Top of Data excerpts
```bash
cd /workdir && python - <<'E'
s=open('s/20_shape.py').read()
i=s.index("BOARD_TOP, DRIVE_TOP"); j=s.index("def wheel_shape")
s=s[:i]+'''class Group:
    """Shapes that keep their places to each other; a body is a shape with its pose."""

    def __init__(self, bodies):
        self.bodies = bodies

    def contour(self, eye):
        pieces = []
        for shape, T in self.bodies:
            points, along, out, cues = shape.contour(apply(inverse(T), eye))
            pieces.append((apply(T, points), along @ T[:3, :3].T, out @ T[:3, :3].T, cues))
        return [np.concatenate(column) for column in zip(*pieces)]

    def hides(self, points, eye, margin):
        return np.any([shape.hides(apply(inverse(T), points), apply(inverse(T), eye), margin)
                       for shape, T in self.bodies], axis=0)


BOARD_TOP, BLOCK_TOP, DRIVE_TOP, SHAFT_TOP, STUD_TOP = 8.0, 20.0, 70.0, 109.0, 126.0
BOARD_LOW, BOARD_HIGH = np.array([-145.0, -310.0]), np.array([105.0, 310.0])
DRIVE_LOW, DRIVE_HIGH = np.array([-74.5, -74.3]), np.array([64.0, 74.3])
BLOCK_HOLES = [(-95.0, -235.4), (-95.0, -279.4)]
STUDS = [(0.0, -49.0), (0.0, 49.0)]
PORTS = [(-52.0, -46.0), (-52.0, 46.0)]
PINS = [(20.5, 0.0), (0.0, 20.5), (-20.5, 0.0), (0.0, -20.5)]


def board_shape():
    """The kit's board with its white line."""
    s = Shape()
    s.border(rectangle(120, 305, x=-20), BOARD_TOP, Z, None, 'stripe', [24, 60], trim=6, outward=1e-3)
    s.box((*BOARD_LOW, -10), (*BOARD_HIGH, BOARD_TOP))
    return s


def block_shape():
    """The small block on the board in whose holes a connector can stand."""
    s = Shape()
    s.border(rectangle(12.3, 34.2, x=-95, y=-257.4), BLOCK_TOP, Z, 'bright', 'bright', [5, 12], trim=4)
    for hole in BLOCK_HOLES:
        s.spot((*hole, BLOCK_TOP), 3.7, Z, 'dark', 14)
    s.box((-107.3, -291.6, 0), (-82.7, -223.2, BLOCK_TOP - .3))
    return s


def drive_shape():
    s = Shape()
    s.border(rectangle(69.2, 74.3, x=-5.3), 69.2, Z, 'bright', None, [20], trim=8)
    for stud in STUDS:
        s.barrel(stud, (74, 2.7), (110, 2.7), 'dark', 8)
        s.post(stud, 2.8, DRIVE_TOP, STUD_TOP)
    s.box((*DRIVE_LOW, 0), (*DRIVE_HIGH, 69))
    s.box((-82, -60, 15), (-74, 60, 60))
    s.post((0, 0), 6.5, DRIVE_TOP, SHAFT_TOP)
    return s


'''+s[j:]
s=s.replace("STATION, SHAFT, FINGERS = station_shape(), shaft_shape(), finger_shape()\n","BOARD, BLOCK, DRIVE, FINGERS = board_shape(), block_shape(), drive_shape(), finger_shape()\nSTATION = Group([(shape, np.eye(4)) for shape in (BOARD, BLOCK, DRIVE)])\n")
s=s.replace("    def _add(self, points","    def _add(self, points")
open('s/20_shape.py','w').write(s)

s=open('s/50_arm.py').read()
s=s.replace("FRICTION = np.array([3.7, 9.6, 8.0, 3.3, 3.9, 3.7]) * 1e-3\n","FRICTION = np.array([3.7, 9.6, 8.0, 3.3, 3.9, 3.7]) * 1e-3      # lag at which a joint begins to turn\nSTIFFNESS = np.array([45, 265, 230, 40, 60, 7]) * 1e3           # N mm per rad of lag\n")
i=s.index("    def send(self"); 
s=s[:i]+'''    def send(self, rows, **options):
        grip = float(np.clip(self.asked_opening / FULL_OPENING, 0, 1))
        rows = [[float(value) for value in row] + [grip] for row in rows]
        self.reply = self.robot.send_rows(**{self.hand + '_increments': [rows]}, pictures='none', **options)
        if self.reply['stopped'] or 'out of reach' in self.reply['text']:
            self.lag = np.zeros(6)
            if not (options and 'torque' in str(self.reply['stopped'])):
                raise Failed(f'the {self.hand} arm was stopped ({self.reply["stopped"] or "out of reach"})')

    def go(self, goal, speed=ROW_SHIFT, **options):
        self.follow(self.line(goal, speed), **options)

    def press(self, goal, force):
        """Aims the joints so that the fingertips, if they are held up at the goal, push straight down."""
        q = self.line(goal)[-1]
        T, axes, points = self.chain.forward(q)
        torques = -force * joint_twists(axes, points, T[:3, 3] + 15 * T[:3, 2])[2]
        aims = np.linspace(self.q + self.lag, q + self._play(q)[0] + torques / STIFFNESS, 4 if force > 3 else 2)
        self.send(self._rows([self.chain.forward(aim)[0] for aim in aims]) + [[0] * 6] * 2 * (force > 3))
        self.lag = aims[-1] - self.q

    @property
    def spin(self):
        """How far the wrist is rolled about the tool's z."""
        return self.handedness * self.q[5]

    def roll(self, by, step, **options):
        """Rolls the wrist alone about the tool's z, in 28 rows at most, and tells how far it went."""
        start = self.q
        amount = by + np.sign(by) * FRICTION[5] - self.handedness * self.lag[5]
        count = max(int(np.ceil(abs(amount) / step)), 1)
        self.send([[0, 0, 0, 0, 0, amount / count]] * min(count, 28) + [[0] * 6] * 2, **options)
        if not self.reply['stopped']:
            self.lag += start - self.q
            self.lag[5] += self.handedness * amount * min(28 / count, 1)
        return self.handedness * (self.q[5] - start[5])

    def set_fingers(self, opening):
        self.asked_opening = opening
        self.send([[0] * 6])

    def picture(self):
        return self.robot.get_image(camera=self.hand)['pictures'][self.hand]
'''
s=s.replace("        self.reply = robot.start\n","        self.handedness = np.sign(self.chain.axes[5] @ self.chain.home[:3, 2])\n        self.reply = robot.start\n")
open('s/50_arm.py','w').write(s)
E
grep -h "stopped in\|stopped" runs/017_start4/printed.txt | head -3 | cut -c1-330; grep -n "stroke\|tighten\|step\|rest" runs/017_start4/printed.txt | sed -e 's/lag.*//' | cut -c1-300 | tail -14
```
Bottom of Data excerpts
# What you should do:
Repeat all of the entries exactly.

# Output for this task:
```bash
cd /workdir && python - <<'E'
s=open('s/20_shape.py').read()
i=s.index("BOARD_TOP, DRIVE_TOP"); j=s.index("def wheel_shape")
s=s[:i]+'''class Group:
    """Shapes that keep their places to each other; a body is a shape with its pose."""

    def __init__(self, bodies):
        self.bodies = bodies

    def contour(self, eye):
        pieces = []
        for shape, T in self.bodies:
            points, along, out, cues = shape.contour(apply(inverse(T), eye))
            pieces.append((apply(T, points), along @ T[:3, :3].T, out @ T[:3, :3].T, cues))
        return [np.concatenate(column) for column in zip(*pieces)]

    def hides(self, points, eye, margin):
        return np.any([shape.hides(apply(inverse(T), points), apply(inverse(T), eye), margin)
                       for shape, T in self.bodies], axis=0)


BOARD_TOP, BLOCK_TOP, DRIVE_TOP, SHAFT_TOP, STUD_TOP = 8.0, 20.0, 70.0, 109.0, 126.0
BOARD_LOW, BOARD_HIGH = np.array([-145.0, -310.0]), np.array([105.0, 310.0])
DRIVE_LOW, DRIVE_HIGH = np.array([-74.5, -74.3]), np.array([64.0, 74.3])
BLOCK_HOLES = [(-95.0, -235.4), (-95.0, -279.4)]
STUDS = [(0.0, -49.0), (0.0, 49.0)]
PORTS = [(-52.0, -46.0), (-52.0, 46.0)]
PINS = [(20.5, 0.0), (0.0, 20.5), (-20.5, 0.0), (0.0, -20.5)]


def board_shape():
    """The kit's board with its white line."""
    s = Shape()
    s.border(rectangle(120, 305, x=-20), BOARD_TOP, Z, None, 'stripe', [24, 60], trim=6, outward=1e-3)
    s.box((*BOARD_LOW, -10), (*BOARD_HIGH, BOARD_TOP))
    return s


def block_shape():
    """The small block on the board in whose holes a connector can stand."""
    s = Shape()
    s.border(rectangle(12.3, 34.2, x=-95, y=-257.4), BLOCK_TOP, Z, 'bright', 'bright', [5, 12], trim=4)
    for hole in BLOCK_HOLES:
        s.spot((*hole, BLOCK_TOP), 3.7, Z, 'dark', 14)
    s.box((-107.3, -291.6, 0), (-82.7, -223.2, BLOCK_TOP - .3))
    return s


def drive_shape():
    s = Shape()
    s.border(rectangle(69.2, 74.3, x=-5.3), 69.2, Z, 'bright', None, [20], trim=8)
    for stud in STUDS:
        s.barrel(stud, (74, 2.7), (110, 2.7), 'dark', 8)
        s.post(stud, 2.8, DRIVE_TOP, STUD_TOP)
    s.box((*DRIVE_LOW, 0), (*DRIVE_HIGH, 69))
    s.box((-82, -60, 15), (-74, 60, 60))
    s.post((0, 0), 6.5, DRIVE_TOP, SHAFT_TOP)
    return s


'''+s[j:]
s=s.replace("STATION, SHAFT, FINGERS = station_shape(), shaft_shape(), finger_shape()\n","BOARD, BLOCK, DRIVE, FINGERS = board_shape(), block_shape(), drive_shape(), finger_shape()\nSTATION = Group([(shape, np.eye(4)) for shape in (BOARD, BLOCK, DRIVE)])\n")
s=s.replace("    def _add(self, points","    def _add(self, points")
open('s/20_shape.py','w').write(s)

s=open('s/50_arm.py').read()
s=s.replace("FRICTION = np.array([3.7, 9.6, 8.0, 3.3, 3.9, 3.7]) * 1e-3\n","FRICTION = np.array([3.7, 9.6, 8.0, 3.3, 3.9, 3.7]) * 1e-3      # lag at which a joint begins to turn\nSTIFFNESS = np.array([45, 265, 230, 40, 60, 7]) * 1e3           # N mm per rad of lag\n")
i=s.index("    def send(self"); 
s=s[:i]+'''    def send(self, rows, **options):
        grip = float(np.clip(self.asked_opening / FULL_OPENING, 0, 1))
        rows = [[float(value) for value in row] + [grip] for row in rows]
        self.reply = self.robot.send_rows(**{self.hand + '_increments': [rows]}, pictures='none', **options)
        if self.reply['stopped'] or 'out of reach' in self.reply['text']:
            self.lag = np.zeros(6)
            if not (options and 'torque' in str(self.reply['stopped'])):
                raise Failed(f'the {self.hand} arm was stopped ({self.reply["stopped"] or "out of reach"})')

    def go(self, goal, speed=ROW_SHIFT, **options):
        self.follow(self.line(goal, speed), **options)

    def press(self, goal, force):
        """Aims the joints so that the fingertips, if they are held up at the goal, push straight down."""
        q = self.line(goal)[-1]
        T, axes, points = self.chain.forward(q)
        torques = -force * joint_twists(axes, points, T[:3, 3] + 15 * T[:3, 2])[2]
        aims = np.linspace(self.q + self.lag, q + self._play(q)[0] + torques / STIFFNESS, 4 if force > 3 else 2)
        self.send(self._rows([self.chain.forward(aim)[0] for aim in aims]) + [[0] * 6] * 2 * (force > 3))
        self.lag = aims[-1] - self.q

    @property
    def spin(self):
        """How far the wrist is rolled about the tool's z."""
        return self.handedness * self.q[5]

    def roll(self, by, step, **options):
        """Rolls the wrist alone about the tool's z, in 28 rows at most, and tells how far it went."""
        start = self.q
        amount = by + np.sign(by) * FRICTION[5] - self.handedness * self.lag[5]
        count = max(int(np.ceil(abs(amount) / step)), 1)
        self.send([[0, 0, 0, 0, 0, amount / count]] * min(count, 28) + [[0] * 6] * 2, **options)
        if not self.reply['stopped']:
            self.lag += start - self.q
            self.lag[5] += self.handedness * amount * min(28 / count, 1)
        return self.handedness * (self.q[5] - start[5])

    def set_fingers(self, opening):
        self.asked_opening = opening
        self.send([[0] * 6])

    def picture(self):
        return self.robot.get_image(camera=self.hand)['pictures'][self.hand]
'''
s=s.replace("        self.reply = robot.start\n","        self.handedness = np.sign(self.chain.axes[5] @ self.chain.home[:3, 2])\n        self.reply = robot.start\n")
open('s/50_arm.py','w').write(s)
E
grep -h "stopped in\|stopped" runs/017_start4/printed.txt | head -3 | cut -c1-330; grep -n "stroke\|tighten\|step\|rest" runs/017_start4/printed.txt | sed -e 's/lag.*//' | cut -c1-300 | tail -14
```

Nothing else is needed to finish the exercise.